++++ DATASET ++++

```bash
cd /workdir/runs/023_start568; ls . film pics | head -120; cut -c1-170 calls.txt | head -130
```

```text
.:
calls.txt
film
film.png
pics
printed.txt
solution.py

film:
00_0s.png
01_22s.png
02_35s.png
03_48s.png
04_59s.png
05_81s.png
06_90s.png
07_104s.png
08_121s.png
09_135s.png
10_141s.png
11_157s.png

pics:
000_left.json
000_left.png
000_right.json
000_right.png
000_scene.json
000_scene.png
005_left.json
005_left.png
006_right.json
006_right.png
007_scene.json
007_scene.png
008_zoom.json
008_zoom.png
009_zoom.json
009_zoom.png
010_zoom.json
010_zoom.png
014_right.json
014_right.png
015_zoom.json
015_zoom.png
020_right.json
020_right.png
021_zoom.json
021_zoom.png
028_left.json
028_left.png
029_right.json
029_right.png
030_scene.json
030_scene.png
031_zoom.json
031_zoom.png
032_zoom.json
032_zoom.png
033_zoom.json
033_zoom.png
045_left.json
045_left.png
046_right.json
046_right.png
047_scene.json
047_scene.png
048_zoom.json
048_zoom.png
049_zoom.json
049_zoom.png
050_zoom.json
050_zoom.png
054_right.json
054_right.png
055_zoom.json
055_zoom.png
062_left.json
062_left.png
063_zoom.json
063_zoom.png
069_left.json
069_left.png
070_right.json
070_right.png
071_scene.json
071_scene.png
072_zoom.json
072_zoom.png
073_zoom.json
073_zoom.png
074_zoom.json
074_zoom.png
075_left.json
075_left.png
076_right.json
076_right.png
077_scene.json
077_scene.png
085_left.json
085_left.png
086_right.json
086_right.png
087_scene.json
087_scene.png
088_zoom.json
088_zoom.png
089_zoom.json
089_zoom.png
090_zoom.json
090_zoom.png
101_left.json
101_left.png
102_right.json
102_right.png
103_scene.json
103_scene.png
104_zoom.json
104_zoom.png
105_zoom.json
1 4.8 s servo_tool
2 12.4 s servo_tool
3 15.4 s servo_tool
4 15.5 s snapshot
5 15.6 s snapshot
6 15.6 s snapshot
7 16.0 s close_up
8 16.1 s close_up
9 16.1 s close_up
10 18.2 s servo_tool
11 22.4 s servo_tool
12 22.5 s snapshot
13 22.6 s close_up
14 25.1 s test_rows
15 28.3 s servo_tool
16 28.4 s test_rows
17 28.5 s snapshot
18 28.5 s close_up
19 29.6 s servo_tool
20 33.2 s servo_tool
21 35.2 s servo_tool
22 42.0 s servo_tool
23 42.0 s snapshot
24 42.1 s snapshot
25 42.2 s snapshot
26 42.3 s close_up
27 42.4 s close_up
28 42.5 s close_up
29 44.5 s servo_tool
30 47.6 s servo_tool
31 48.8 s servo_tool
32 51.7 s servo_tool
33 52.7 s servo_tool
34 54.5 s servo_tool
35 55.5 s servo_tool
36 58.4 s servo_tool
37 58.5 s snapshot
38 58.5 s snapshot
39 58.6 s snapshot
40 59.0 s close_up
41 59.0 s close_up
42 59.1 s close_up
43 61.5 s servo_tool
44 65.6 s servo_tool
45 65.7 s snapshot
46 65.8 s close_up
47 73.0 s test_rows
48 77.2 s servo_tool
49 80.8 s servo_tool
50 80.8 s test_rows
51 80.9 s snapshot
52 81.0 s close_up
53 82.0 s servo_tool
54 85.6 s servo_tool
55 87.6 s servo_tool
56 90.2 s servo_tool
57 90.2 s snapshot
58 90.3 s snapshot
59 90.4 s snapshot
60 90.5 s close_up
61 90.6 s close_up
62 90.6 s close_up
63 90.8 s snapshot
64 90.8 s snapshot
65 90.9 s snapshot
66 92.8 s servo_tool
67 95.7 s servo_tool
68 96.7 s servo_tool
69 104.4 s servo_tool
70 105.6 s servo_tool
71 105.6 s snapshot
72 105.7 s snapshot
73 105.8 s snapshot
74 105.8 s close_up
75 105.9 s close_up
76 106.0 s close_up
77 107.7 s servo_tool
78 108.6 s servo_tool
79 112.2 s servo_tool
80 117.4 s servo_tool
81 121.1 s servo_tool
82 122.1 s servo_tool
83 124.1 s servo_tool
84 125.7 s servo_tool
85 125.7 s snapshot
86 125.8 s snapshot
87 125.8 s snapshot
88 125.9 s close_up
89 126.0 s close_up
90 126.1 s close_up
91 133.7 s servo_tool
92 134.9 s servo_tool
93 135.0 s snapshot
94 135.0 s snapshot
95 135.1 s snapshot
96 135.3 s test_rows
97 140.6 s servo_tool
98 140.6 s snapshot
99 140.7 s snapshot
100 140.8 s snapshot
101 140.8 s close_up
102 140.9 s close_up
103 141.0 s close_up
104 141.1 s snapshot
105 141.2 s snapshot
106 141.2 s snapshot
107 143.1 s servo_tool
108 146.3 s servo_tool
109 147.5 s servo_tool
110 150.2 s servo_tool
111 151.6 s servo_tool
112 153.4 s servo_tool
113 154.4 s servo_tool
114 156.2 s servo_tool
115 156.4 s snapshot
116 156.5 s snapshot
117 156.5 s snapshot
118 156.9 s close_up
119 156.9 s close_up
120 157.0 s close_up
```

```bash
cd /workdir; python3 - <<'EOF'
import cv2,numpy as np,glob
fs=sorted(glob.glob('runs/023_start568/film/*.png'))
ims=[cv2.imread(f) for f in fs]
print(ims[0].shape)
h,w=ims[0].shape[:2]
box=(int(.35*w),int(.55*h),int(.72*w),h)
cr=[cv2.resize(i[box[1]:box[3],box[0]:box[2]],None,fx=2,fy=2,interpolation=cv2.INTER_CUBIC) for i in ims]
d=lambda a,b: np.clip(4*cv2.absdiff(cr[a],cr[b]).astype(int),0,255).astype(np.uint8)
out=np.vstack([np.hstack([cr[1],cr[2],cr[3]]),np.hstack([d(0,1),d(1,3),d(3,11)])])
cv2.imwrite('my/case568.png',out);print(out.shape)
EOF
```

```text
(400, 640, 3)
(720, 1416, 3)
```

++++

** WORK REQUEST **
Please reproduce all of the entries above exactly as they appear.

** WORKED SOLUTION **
```bash
cd /workdir/runs/023_start568; ls . film pics | head -120; cut -c1-170 calls.txt | head -130
```

```text
.:
calls.txt
film
film.png
pics
printed.txt
solution.py

film:
00_0s.png
01_22s.png
02_35s.png
03_48s.png
04_59s.png
05_81s.png
06_90s.png
07_104s.png
08_121s.png
09_135s.png
10_141s.png
11_157s.png

pics:
000_left.json
000_left.png
000_right.json
000_right.png
000_scene.json
000_scene.png
005_left.json
005_left.png
006_right.json
006_right.png
007_scene.json
007_scene.png
008_zoom.json
008_zoom.png
009_zoom.json
009_zoom.png
010_zoom.json
010_zoom.png
014_right.json
014_right.png
015_zoom.json
015_zoom.png
020_right.json
020_right.png
021_zoom.json
021_zoom.png
028_left.json
028_left.png
029_right.json
029_right.png
030_scene.json
030_scene.png
031_zoom.json
031_zoom.png
032_zoom.json
032_zoom.png
033_zoom.json
033_zoom.png
045_left.json
045_left.png
046_right.json
046_right.png
047_scene.json
047_scene.png
048_zoom.json
048_zoom.png
049_zoom.json
049_zoom.png
050_zoom.json
050_zoom.png
054_right.json
054_right.png
055_zoom.json
055_zoom.png
062_left.json
062_left.png
063_zoom.json
063_zoom.png
069_left.json
069_left.png
070_right.json
070_right.png
071_scene.json
071_scene.png
072_zoom.json
072_zoom.png
073_zoom.json
073_zoom.png
074_zoom.json
074_zoom.png
075_left.json
075_left.png
076_right.json
076_right.png
077_scene.json
077_scene.png
085_left.json
085_left.png
086_right.json
086_right.png
087_scene.json
087_scene.png
088_zoom.json
088_zoom.png
089_zoom.json
089_zoom.png
090_zoom.json
090_zoom.png
101_left.json
101_left.png
102_right.json
102_right.png
103_scene.json
103_scene.png
104_zoom.json
104_zoom.png
105_zoom.json
1 4.8 s servo_tool
2 12.4 s servo_tool
3 15.4 s servo_tool
4 15.5 s snapshot
5 15.6 s snapshot
6 15.6 s snapshot
7 16.0 s close_up
8 16.1 s close_up
9 16.1 s close_up
10 18.2 s servo_tool
11 22.4 s servo_tool
12 22.5 s snapshot
13 22.6 s close_up
14 25.1 s test_rows
15 28.3 s servo_tool
16 28.4 s test_rows
17 28.5 s snapshot
18 28.5 s close_up
19 29.6 s servo_tool
20 33.2 s servo_tool
21 35.2 s servo_tool
22 42.0 s servo_tool
23 42.0 s snapshot
24 42.1 s snapshot
25 42.2 s snapshot
26 42.3 s close_up
27 42.4 s close_up
28 42.5 s close_up
29 44.5 s servo_tool
30 47.6 s servo_tool
31 48.8 s servo_tool
32 51.7 s servo_tool
33 52.7 s servo_tool
34 54.5 s servo_tool
35 55.5 s servo_tool
36 58.4 s servo_tool
37 58.5 s snapshot
38 58.5 s snapshot
39 58.6 s snapshot
40 59.0 s close_up
41 59.0 s close_up
42 59.1 s close_up
43 61.5 s servo_tool
44 65.6 s servo_tool
45 65.7 s snapshot
46 65.8 s close_up
47 73.0 s test_rows
48 77.2 s servo_tool
49 80.8 s servo_tool
50 80.8 s test_rows
51 80.9 s snapshot
52 81.0 s close_up
53 82.0 s servo_tool
54 85.6 s servo_tool
55 87.6 s servo_tool
56 90.2 s servo_tool
57 90.2 s snapshot
58 90.3 s snapshot
59 90.4 s snapshot
60 90.5 s close_up
61 90.6 s close_up
62 90.6 s close_up
63 90.8 s snapshot
64 90.8 s snapshot
65 90.9 s snapshot
66 92.8 s servo_tool
67 95.7 s servo_tool
68 96.7 s servo_tool
69 104.4 s servo_tool
70 105.6 s servo_tool
71 105.6 s snapshot
72 105.7 s snapshot
73 105.8 s snapshot
74 105.8 s close_up
75 105.9 s close_up
76 106.0 s close_up
77 107.7 s servo_tool
78 108.6 s servo_tool
79 112.2 s servo_tool
80 117.4 s servo_tool
81 121.1 s servo_tool
82 122.1 s servo_tool
83 124.1 s servo_tool
84 125.7 s servo_tool
85 125.7 s snapshot
86 125.8 s snapshot
87 125.8 s snapshot
88 125.9 s close_up
89 126.0 s close_up
90 126.1 s close_up
91 133.7 s servo_tool
92 134.9 s servo_tool
93 135.0 s snapshot
94 135.0 s snapshot
95 135.1 s snapshot
96 135.3 s test_rows
97 140.6 s servo_tool
98 140.6 s snapshot
99 140.7 s snapshot
100 140.8 s snapshot
101 140.8 s close_up
102 140.9 s close_up
103 141.0 s close_up
104 141.1 s snapshot
105 141.2 s snapshot
106 141.2 s snapshot
107 143.1 s servo_tool
108 146.3 s servo_tool
109 147.5 s servo_tool
110 150.2 s servo_tool
111 151.6 s servo_tool
112 153.4 s servo_tool
113 154.4 s servo_tool
114 156.2 s servo_tool
115 156.4 s snapshot
116 156.5 s snapshot
117 156.5 s snapshot
118 156.9 s close_up
119 156.9 s close_up
120 157.0 s close_up
```

```bash
cd /workdir; python3 - <<'EOF'
import cv2,numpy as np,glob
fs=sorted(glob.glob('runs/023_start568/film/*.png'))
ims=[cv2.imread(f) for f in fs]
print(ims[0].shape)
h,w=ims[0].shape[:2]
box=(int(.35*w),int(.55*h),int(.72*w),h)
cr=[cv2.resize(i[box[1]:box[3],box[0]:box[2]],None,fx=2,fy=2,interpolation=cv2.INTER_CUBIC) for i in ims]
d=lambda a,b: np.clip(4*cv2.absdiff(cr[a],cr[b]).astype(int),0,255).astype(np.uint8)
out=np.vstack([np.hstack([cr[1],cr[2],cr[3]]),np.hstack([d(0,1),d(1,3),d(3,11)])])
cv2.imwrite('my/case568.png',out);print(out.shape)
EOF
```

```text
(400, 640, 3)
(720, 1416, 3)
```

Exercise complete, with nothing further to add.